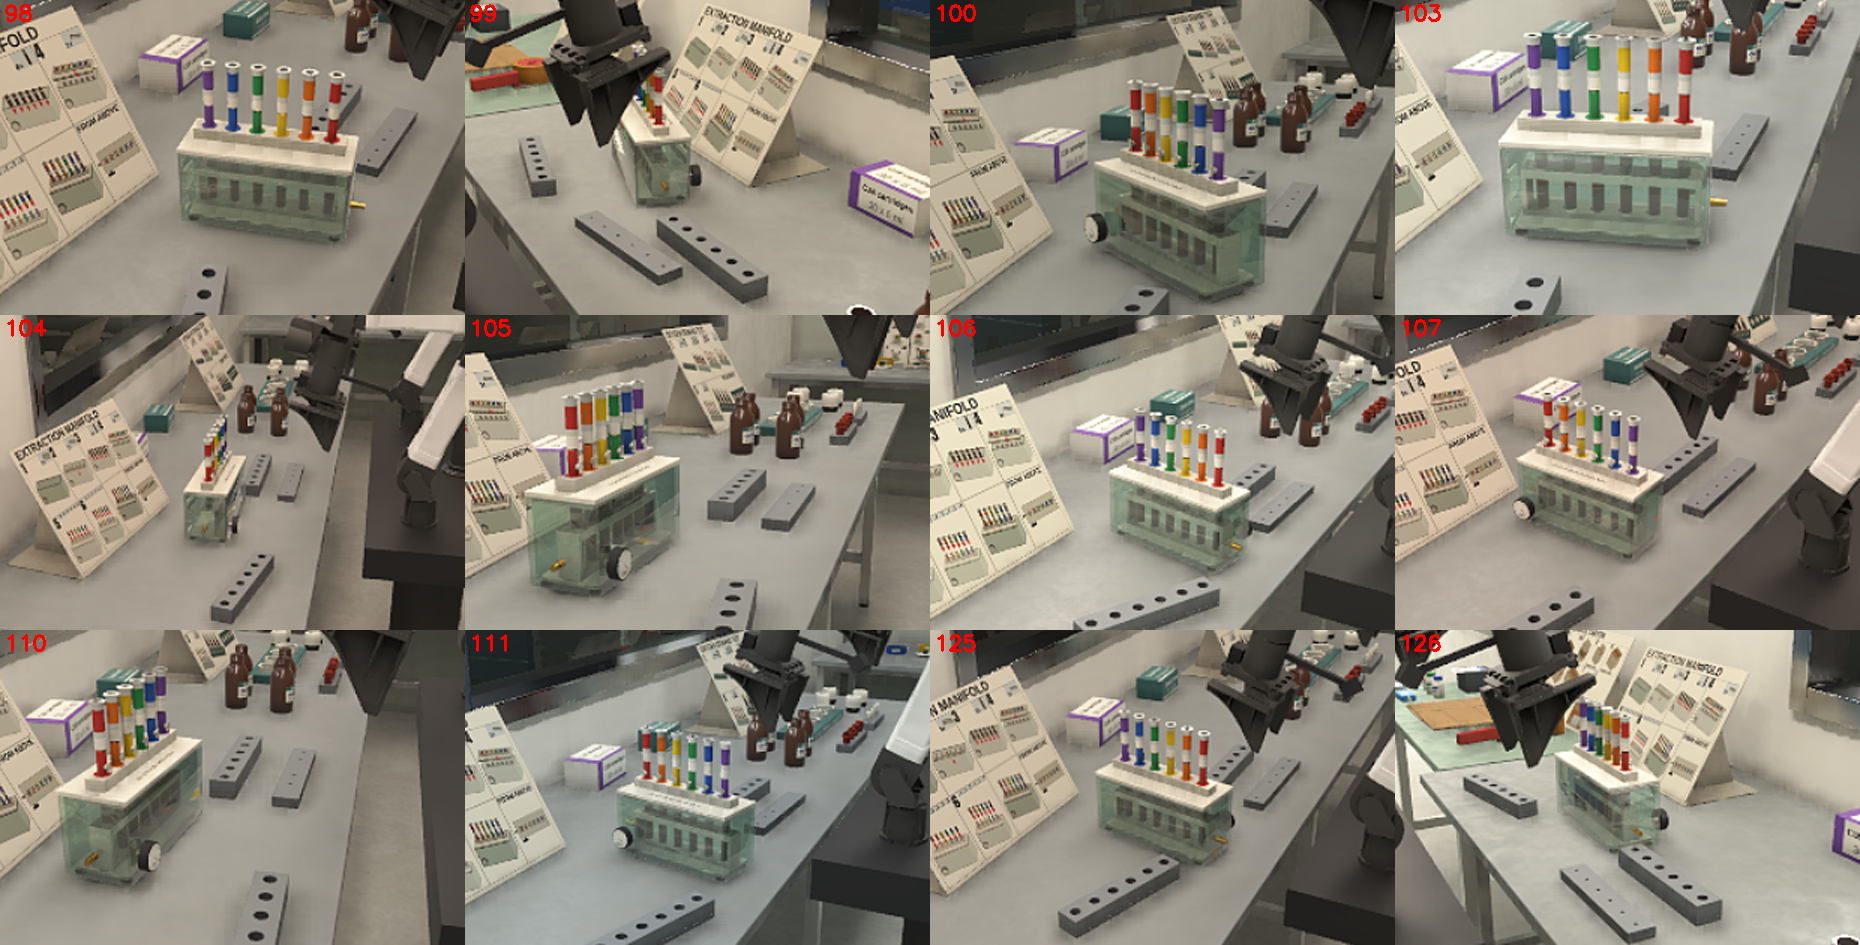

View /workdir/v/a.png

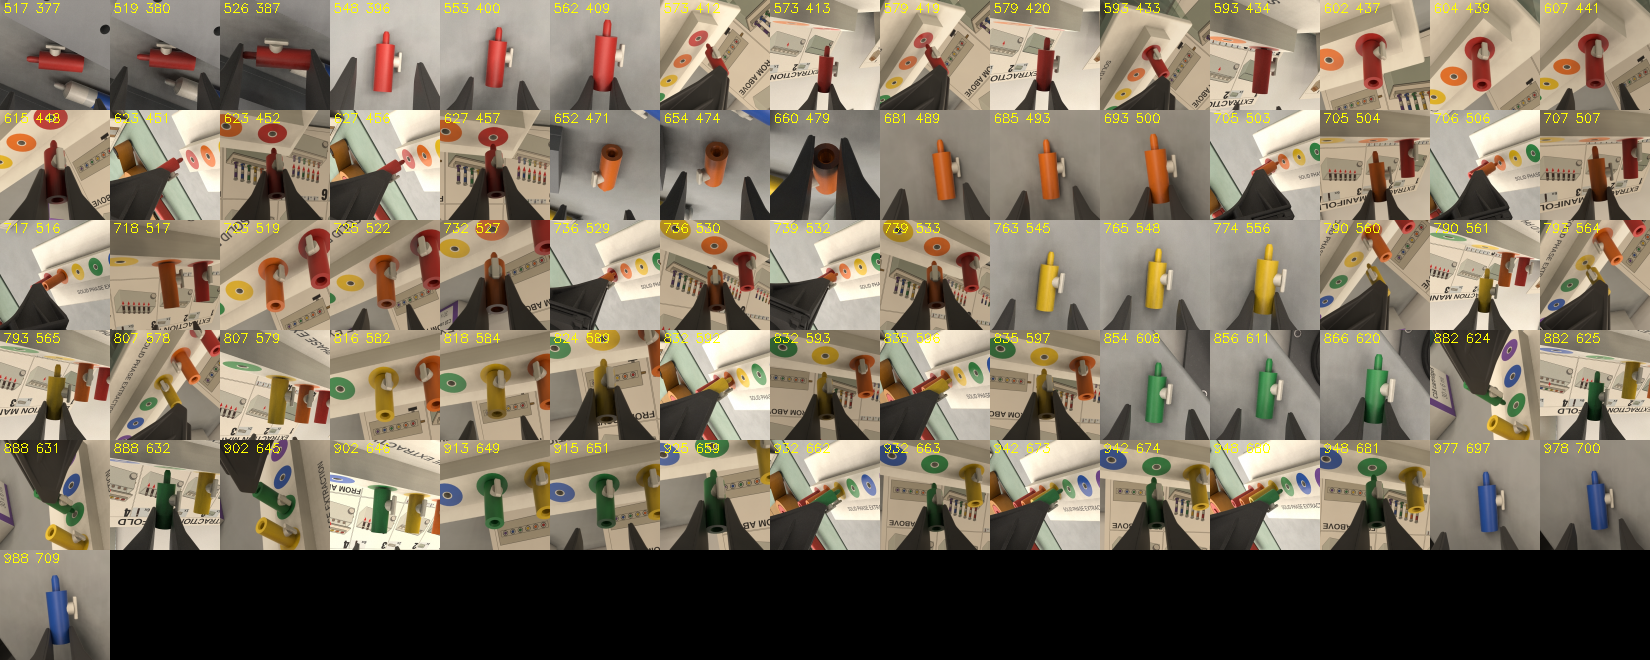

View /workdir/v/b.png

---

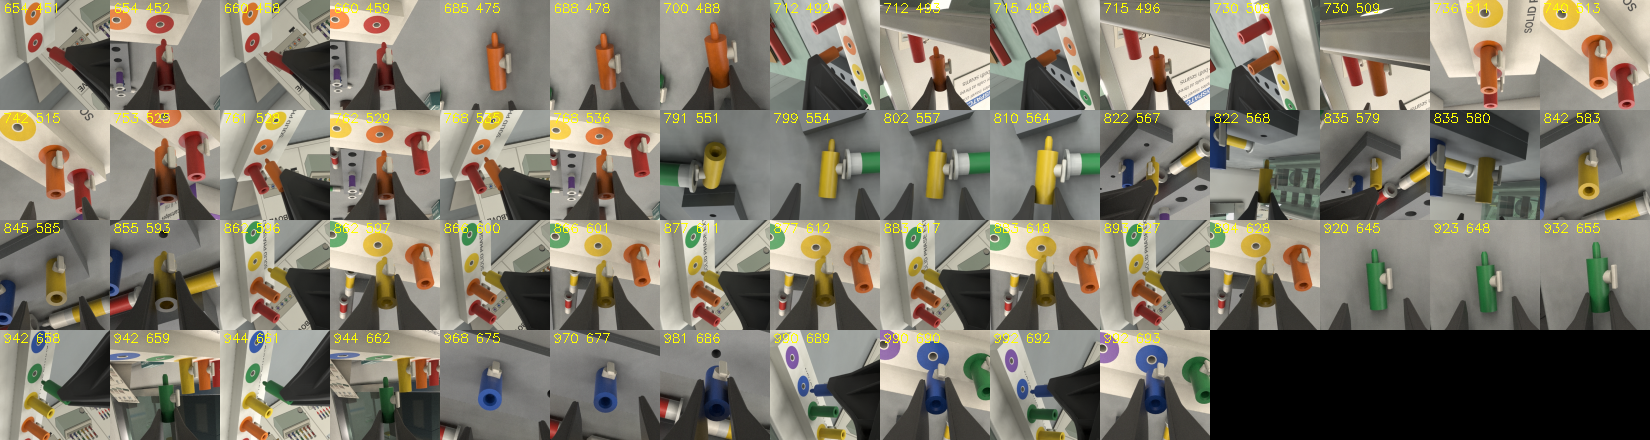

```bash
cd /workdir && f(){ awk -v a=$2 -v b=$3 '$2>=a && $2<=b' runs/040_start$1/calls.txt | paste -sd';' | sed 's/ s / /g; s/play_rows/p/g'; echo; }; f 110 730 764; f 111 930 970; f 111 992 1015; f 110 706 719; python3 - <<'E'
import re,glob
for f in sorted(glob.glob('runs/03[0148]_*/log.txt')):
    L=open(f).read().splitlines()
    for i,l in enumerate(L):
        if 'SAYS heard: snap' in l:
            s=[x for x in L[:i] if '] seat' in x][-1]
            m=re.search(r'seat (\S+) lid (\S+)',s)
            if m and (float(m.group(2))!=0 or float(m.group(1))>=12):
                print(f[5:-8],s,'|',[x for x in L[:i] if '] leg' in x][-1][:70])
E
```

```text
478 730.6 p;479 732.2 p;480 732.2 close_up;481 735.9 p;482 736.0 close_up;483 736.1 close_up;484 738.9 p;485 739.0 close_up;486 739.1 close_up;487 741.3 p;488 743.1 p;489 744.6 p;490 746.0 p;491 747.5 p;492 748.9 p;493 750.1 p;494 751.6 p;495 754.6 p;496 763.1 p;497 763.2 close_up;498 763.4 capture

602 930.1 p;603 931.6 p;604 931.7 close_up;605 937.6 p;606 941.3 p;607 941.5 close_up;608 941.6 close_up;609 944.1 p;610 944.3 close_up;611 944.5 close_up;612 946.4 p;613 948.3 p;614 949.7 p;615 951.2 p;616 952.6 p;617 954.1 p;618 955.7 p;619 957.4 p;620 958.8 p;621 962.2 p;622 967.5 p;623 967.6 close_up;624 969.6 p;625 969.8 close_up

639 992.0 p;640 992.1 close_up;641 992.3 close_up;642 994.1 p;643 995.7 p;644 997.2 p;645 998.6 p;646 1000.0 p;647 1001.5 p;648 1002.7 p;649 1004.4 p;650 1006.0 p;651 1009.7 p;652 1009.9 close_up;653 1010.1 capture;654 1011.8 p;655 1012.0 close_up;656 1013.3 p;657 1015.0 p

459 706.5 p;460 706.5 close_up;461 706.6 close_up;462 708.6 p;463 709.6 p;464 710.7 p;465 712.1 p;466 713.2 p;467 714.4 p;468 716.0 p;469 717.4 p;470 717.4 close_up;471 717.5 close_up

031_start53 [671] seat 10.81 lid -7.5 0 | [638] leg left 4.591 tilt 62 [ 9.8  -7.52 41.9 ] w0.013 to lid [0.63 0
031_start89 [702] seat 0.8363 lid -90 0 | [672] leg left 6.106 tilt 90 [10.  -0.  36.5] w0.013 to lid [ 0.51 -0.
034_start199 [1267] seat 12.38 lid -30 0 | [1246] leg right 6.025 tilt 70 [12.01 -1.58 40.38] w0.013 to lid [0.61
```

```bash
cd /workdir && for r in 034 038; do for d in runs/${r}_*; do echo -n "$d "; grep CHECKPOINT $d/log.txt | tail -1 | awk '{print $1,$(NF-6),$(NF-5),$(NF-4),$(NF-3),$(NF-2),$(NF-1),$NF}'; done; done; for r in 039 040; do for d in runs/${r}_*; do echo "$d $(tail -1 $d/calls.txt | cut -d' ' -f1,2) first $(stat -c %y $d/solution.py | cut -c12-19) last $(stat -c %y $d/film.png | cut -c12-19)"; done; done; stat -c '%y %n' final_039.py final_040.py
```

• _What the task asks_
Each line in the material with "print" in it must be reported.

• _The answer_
                print(f[5:-8],s,'|',[x for x in L[:i] if '] leg' in x][-1][:70])
cd /workdir && for r in 034 038; do for d in runs/${r}_*; do echo -n "$d "; grep CHECKPOINT $d/log.txt | tail -1 | awk '{print $1,$(NF-6),$(NF-5),$(NF-4),$(NF-3),$(NF-2),$(NF-1),$NF}'; done; done; for r in 039 040; do for d in runs/${r}_*; do echo "$d $(tail -1 $d/calls.txt | cut -d' ' -f1,2) first $(stat -c %y $d/solution.py | cut -c12-19) last $(stat -c %y $d/film.png | cut -c12-19)"; done; done; stat -c '%y %n' final_039.py final_040.py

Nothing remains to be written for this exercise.